Namun, kata Mirza, fokus kebijakan suku bunga acuan Bank Indonesia masih diprioritaskan kepada stabilitas eksternal. Fokus kepada stabilitas eksternal dilakukan untuk menjaga daya tarik aset keuangan berdenominasi rupiah sehingga modal asing terus masuk dan mampu membiayai defisit transaksi berjalan.
Di 2019, Bank Sentral memiliki target untuk menurunkan defisit transaksi berjalan ke 2,5 persen Produk Domestik Bruto (PDB).
Kepala Ekonom PT. Bank Negara Indonesia Persero Tbk Ryan Kiryanto mengatakan kebijakan suku bunga acuan Bank Indonesia memang perlu ditujukan untuk memperkuat stabilitas eksternal perekonomian di tengah melambatnya pertumbuhan ekonomi global, terutama Tiongkok, AS dan Uni Eropa.

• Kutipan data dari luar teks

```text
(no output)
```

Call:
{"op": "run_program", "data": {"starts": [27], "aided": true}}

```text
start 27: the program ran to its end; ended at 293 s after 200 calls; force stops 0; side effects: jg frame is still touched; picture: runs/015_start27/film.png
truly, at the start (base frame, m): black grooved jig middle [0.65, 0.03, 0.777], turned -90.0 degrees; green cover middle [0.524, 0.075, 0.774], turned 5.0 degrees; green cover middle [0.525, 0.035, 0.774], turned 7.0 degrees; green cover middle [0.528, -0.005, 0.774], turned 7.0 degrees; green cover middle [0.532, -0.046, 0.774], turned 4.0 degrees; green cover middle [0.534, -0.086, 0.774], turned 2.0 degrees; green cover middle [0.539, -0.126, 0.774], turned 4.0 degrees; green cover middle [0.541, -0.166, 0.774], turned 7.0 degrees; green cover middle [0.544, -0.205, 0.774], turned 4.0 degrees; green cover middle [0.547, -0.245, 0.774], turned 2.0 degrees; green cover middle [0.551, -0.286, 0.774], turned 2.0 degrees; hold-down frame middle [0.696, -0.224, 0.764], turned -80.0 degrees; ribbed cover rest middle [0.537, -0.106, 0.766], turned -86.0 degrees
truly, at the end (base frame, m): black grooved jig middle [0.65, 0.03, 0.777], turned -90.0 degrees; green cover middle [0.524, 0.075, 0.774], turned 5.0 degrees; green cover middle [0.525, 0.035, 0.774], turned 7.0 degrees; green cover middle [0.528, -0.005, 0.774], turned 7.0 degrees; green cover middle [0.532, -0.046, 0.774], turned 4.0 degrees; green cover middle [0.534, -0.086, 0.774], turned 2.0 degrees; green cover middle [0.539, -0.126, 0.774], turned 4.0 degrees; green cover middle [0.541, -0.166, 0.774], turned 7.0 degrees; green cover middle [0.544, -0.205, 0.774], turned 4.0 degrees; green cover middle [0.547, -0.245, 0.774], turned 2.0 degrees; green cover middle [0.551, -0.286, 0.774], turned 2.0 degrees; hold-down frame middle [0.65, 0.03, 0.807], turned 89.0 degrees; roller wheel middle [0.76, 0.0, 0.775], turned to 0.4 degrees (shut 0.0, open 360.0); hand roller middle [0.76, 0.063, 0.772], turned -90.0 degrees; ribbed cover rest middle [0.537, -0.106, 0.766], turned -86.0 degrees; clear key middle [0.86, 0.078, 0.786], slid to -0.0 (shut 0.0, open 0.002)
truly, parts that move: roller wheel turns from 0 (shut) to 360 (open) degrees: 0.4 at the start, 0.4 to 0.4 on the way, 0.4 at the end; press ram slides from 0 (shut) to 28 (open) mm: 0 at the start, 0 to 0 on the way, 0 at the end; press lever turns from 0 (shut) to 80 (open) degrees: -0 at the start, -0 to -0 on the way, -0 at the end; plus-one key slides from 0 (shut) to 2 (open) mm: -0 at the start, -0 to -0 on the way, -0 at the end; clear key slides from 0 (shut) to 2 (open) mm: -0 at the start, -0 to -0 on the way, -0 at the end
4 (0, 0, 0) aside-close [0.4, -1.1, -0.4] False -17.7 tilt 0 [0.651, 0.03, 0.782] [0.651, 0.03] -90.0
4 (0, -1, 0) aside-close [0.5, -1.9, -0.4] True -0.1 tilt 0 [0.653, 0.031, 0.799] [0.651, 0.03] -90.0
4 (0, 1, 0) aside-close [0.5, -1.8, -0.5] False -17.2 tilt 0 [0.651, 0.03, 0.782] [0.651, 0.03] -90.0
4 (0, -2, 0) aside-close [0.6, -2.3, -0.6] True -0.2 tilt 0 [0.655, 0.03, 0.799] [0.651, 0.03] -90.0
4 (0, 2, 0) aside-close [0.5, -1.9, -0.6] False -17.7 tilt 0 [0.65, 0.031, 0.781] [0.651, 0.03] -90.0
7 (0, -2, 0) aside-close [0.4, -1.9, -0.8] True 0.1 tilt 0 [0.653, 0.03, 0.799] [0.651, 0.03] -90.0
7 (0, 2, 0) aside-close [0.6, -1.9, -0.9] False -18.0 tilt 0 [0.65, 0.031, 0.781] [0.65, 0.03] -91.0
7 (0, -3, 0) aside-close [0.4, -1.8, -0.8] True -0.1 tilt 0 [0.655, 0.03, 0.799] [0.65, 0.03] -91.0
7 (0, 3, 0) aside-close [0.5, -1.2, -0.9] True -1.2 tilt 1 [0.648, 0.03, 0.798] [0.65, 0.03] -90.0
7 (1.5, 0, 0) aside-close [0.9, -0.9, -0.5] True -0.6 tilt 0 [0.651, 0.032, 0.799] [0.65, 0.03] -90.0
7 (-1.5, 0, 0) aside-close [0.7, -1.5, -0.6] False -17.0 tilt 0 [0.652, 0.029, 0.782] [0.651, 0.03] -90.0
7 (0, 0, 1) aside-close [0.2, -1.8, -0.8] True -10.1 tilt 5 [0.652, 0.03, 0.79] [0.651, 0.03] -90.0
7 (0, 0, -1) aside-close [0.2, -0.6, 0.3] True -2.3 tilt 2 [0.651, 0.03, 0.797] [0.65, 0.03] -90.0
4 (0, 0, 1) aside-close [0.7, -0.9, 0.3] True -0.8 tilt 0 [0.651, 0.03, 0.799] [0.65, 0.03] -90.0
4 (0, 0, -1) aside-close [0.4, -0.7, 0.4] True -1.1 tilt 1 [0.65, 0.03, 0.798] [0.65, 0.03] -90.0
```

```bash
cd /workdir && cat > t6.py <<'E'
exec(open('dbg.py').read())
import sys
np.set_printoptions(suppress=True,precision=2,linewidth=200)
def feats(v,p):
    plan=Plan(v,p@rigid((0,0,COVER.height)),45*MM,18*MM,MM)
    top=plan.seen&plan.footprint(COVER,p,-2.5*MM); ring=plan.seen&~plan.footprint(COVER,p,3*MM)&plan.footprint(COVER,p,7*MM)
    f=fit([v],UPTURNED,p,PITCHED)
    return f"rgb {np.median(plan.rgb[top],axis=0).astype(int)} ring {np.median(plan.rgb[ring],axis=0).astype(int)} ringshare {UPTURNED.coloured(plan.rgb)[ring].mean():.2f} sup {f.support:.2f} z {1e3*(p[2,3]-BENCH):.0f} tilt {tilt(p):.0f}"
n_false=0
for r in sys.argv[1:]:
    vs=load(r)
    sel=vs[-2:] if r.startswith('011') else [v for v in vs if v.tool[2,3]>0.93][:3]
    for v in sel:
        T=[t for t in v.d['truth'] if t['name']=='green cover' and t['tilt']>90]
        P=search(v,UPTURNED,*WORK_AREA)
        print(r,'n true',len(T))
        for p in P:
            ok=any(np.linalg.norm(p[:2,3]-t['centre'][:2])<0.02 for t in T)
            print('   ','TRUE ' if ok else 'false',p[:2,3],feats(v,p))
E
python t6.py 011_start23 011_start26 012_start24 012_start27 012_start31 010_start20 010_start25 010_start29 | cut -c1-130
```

Kebijakan Bank Indonesia yang masih menahan suku bunga acuan pada level enam persen tepat dalam mengatasi masalah defisit transaksi berjalan yang masih menjadi ancaman di dalam negeri.
"Ibarat permainan sepakbola, langkah Bank Indonesia memperkuat pertahanan domestik dari tekanan eksternal merupakan langkah yang cerdas sebelum tekanan eksternal tadi makin kuat dan besar," ujar Ryan beberapa waktu lalu.